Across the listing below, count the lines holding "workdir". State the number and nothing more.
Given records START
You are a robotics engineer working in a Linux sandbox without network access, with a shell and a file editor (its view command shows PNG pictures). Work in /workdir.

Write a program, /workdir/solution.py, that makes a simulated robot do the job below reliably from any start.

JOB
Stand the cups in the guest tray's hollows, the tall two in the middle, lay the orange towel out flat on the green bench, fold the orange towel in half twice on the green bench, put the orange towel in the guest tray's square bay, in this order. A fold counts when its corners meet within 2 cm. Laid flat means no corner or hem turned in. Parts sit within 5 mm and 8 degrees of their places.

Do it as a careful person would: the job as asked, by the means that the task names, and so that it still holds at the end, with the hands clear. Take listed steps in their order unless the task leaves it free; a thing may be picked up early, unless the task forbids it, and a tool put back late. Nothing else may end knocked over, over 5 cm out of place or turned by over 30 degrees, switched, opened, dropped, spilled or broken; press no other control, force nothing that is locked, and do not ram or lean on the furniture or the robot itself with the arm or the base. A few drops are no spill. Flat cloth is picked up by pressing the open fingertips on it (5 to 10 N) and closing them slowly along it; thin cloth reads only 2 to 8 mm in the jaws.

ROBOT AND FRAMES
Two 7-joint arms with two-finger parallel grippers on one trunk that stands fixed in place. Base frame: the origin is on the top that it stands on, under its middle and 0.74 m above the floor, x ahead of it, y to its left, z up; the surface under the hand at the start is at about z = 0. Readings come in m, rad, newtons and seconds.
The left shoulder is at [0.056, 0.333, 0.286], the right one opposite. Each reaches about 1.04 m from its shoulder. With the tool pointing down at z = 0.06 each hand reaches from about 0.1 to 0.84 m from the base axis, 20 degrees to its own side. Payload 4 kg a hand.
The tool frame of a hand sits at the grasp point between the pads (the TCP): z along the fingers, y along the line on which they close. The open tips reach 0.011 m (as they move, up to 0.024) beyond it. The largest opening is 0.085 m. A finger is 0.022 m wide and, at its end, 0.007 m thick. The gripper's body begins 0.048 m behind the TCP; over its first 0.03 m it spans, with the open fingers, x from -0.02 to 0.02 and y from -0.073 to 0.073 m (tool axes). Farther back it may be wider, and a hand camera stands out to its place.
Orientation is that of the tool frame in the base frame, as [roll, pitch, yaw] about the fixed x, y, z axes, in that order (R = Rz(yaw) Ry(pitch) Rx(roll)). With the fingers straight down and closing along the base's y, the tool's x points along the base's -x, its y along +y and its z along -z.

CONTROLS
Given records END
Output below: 2